韩易约了崔主簿一同去普济堂,马素素则在县衙继续翻看卷宗,看是否还有蛛丝马迹。
普济堂就在宁远县南面,为了方便照顾老人,紧邻着越家与永安堂。此处是是朝廷出资修建的善堂,六十以上没有什么罪责的孤寡老人都可向县衙申请住进去,由朝廷出资供养。当然地方豪绅也不会放过这种笼络人心的机会,每年也会有各种明目向普济堂捐钱,刨去被私扣下来的那两三层,余下的理论上也足够老人们过的有滋有味。
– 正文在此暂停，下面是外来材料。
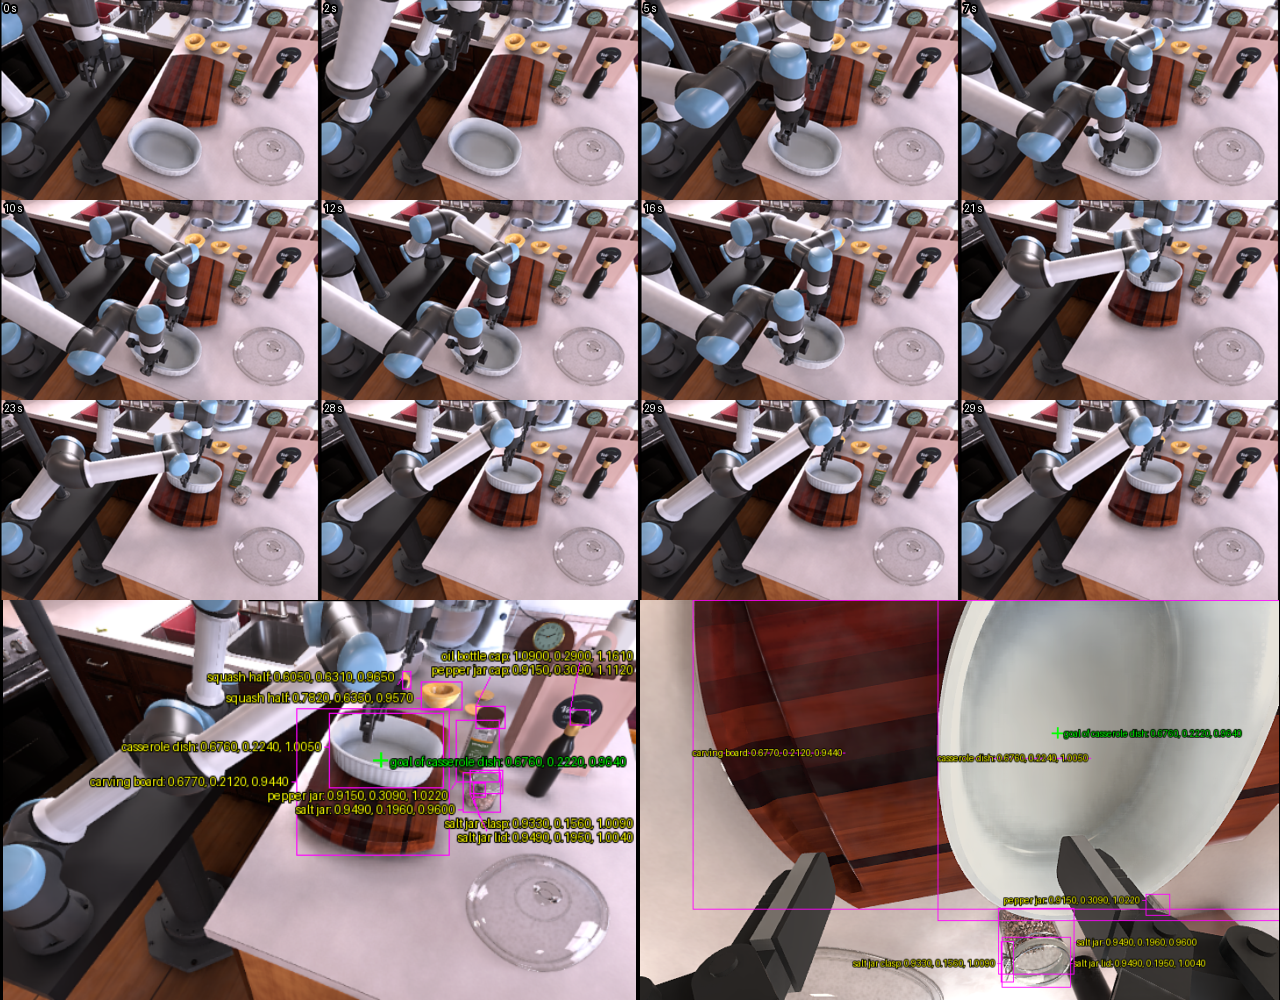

但实际的普济堂却让韩易有些不适应,许是住的都是老人,普济堂弥漫着一种死气沉沉的气息。房屋挨得很近,院中一颗大榕树遮了光,明明外面日头正好,院落却阴冷潮湿。老人们懒得动弹,都待在自己房间中,普济堂的帮工怕是赌钱吃酒去了,只有一个五十几的老仆还在树下纳凉。老仆不认识韩易,却认得崔主簿,慌忙去找来了管事。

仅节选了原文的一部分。